И только потом наступило горячее от судорог и мокрое от слез беспамятство. Олеся кричала и билась в истерике до тех пор, пока приехавший врач не сделал ей укол какого-то сильного транквилизатора. Через двадцать минут после ее звонка в квартире появилась милиция, еще через какое-то время подействовал укол, и она вернулась к действительности. Ей казалось, что прошло всего две-три минуты, оказалось – почти час, но этот час она так и не восстановила в памяти…
При всей своей самоуверенности следователь Вилков Александр Иванович возможности свои все-таки переоценил, в воскресенье ничего добиться не смог и принялся за решения вопроса в понедельник с самого утра.
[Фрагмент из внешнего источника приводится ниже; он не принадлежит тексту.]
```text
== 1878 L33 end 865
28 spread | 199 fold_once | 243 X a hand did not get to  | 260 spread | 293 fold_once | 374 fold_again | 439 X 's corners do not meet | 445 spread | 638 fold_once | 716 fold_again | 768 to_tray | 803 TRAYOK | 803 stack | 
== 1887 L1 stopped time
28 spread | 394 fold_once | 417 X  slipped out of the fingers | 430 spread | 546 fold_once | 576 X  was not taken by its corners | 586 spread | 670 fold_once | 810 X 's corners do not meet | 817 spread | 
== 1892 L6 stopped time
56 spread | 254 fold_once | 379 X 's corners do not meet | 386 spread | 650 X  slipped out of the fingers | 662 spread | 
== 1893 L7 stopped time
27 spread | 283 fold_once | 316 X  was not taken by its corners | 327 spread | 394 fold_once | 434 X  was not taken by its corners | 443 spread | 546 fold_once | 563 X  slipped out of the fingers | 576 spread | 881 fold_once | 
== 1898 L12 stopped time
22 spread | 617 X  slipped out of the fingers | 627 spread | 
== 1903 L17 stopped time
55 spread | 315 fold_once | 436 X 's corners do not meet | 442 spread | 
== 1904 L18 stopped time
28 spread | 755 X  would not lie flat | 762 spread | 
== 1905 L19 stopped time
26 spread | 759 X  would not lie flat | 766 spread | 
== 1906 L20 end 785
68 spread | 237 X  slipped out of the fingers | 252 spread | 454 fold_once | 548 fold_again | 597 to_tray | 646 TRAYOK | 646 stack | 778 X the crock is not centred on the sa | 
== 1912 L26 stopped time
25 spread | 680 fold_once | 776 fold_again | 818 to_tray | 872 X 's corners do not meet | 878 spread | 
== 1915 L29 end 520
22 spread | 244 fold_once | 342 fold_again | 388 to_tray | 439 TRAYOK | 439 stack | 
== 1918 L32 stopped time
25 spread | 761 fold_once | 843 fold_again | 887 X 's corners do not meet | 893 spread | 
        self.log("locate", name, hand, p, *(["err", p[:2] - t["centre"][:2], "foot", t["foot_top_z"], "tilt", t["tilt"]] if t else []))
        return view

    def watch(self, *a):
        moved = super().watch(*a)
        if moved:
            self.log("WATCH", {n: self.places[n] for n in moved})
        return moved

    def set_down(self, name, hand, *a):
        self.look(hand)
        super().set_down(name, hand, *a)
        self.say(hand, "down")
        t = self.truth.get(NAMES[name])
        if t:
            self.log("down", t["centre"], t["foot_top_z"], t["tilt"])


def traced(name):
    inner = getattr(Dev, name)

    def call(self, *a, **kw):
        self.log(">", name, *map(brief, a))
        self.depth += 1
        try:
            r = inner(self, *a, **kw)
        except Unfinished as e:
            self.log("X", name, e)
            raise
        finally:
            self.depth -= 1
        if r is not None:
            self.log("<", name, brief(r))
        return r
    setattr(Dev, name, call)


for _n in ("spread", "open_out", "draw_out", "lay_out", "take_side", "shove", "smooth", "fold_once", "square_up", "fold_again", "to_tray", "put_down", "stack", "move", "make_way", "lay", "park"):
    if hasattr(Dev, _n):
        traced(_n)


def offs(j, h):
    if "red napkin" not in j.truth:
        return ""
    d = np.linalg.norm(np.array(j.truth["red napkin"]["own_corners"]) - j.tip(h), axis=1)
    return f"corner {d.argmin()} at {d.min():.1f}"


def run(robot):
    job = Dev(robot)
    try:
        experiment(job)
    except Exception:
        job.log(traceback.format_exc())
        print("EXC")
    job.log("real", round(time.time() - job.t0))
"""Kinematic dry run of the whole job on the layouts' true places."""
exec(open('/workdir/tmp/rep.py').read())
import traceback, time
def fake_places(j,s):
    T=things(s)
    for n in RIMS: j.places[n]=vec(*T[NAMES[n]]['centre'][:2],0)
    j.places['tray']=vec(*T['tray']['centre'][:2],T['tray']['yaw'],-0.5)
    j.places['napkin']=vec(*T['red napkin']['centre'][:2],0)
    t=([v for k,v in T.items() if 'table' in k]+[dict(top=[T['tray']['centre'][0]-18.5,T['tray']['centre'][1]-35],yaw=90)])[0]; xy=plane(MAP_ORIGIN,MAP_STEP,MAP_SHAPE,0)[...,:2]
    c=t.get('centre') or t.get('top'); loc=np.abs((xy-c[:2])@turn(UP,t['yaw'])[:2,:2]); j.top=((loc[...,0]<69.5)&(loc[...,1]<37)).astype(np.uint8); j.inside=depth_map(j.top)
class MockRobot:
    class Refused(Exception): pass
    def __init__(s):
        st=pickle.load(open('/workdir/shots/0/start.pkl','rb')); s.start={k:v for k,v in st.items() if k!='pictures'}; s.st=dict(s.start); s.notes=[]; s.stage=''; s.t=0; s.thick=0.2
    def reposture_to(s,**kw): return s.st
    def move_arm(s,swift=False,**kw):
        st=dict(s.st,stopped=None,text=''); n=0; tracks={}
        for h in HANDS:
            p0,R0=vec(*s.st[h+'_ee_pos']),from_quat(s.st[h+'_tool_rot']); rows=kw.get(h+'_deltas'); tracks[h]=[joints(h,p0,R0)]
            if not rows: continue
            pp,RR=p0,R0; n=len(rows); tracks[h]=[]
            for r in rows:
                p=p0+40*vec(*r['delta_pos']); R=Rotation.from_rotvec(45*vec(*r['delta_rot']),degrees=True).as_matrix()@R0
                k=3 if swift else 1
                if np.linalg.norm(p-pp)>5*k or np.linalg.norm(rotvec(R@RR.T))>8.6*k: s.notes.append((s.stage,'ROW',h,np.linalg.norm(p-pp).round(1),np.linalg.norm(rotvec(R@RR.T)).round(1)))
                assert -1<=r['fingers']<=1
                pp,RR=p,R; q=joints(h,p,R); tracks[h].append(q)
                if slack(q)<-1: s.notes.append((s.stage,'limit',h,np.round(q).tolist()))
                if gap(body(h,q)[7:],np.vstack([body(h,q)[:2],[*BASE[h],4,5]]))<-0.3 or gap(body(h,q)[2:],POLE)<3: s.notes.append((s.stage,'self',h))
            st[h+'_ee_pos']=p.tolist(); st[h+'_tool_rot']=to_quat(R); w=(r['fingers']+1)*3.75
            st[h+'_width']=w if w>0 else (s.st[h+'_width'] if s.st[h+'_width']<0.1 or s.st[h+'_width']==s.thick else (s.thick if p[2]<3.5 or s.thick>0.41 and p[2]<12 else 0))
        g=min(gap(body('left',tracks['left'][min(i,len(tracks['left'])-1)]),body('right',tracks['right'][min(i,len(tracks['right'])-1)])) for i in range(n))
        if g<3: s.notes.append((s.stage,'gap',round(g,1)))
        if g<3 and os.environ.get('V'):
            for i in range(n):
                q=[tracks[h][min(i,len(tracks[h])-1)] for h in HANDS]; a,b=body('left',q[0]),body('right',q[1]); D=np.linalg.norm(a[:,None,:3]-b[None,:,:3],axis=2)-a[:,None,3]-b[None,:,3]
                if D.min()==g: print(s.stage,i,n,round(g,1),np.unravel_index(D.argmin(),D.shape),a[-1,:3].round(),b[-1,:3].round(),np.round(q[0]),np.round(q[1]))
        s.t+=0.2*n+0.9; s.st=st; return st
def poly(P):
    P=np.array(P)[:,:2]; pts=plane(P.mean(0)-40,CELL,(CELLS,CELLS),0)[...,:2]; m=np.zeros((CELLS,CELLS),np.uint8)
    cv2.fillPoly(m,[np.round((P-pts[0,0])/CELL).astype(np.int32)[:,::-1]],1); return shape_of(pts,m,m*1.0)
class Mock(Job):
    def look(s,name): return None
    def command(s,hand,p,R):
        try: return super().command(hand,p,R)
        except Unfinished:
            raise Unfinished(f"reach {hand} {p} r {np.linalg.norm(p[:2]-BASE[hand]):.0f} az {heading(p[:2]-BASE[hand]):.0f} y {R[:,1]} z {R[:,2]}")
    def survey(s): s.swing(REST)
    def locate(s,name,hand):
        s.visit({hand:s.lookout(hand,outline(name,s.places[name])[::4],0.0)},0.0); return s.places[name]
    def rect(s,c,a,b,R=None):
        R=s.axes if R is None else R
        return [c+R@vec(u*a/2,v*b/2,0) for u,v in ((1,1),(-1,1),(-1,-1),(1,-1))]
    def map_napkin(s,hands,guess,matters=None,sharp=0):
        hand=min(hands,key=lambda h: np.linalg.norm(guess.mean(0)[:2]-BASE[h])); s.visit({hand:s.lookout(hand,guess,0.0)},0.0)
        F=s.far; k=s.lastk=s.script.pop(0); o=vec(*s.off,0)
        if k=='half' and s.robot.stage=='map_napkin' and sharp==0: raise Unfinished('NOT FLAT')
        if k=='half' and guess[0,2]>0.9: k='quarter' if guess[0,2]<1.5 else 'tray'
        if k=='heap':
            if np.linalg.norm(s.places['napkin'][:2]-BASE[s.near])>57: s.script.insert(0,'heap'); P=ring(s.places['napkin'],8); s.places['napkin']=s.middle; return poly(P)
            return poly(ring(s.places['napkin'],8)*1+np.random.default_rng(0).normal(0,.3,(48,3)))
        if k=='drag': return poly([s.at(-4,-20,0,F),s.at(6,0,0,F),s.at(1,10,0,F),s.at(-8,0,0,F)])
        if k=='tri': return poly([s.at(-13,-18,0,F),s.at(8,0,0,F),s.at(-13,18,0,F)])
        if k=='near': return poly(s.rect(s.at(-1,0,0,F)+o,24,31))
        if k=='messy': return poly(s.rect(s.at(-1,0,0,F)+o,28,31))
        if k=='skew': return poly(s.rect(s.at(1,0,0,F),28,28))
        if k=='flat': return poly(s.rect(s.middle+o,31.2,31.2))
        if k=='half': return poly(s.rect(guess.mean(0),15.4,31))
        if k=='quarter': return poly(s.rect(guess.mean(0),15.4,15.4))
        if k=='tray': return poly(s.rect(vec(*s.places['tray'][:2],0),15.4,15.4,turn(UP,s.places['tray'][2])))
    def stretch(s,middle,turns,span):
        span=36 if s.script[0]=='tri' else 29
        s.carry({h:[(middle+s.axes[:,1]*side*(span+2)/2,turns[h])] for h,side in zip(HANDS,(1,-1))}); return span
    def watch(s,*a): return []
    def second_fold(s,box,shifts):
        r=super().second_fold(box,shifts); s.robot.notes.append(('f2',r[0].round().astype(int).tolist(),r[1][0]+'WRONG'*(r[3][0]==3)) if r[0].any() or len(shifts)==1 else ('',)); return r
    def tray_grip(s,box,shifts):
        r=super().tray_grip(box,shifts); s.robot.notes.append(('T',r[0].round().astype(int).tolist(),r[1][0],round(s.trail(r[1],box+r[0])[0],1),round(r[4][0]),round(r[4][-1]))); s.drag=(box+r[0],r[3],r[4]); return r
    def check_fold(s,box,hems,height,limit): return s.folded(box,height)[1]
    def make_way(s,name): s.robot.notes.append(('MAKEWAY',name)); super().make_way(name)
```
В чиновничьем мире дела быстро не делаются, и следственный комитет в этом смысле исключением не был. Вилков доложил руководству о предполагаемой связи покушения на Ситникова с имеющимся у него в производстве делом об убийствах Забелина и Брайко, руководство приняло информацию к сведению и сказало, что примет меры, а Шурик вернулся к неотложным делам, в числе которых был допрос Дмитрия Найденова, партнера Ксении Брайко по рейдерскому бизнесу.
– Труп Брайко был обнаружен на Волоколамском шоссе. Вы знаете, как она там оказалась?
Найденов следователю не понравился с первой же минуты. Александр Иванович очень точно чувствовал тех людей, которые измеряют ценность любого человека теми деньгами, которые он может заработать. Найденов мог заработать много, следователь Вилков – мало (если, конечно, не брать взятки), посему во взгляде Дмитрия Александр Иванович читал нескрываемое превосходство и явное неудовольствие от того, что его вызвали, да мало что вызвали – еще и вопросы задают.
– Я уже говорил сто раз: ей предложили новый проект, и заказчик повез ее посмотреть объект будущей работы.
Ишь ты, проект… Ну до чего ж эти новые бизнесмены быстро набрались красивых слов: проект, программа, маркетинговые стратегии, позиционирование. От всего этого Шурика Вилкова буквально мутило. Но то Шурика, а Александр Иванович дело свое знал четко и все необходимое выполнял неукоснительно.
– Пожалуйста, поконкретнее: кто заказчик, что за проект, что за объект, как называется, где находится.
– Проект обычный, как всегда. Нужно оценить перспективы поглощения одного предприятия другим и выработать оптимальную стратегию. Предприятие находится где-то по Волоколамке, как называется – не знаю, Ксения должна была съездить и все выяснить.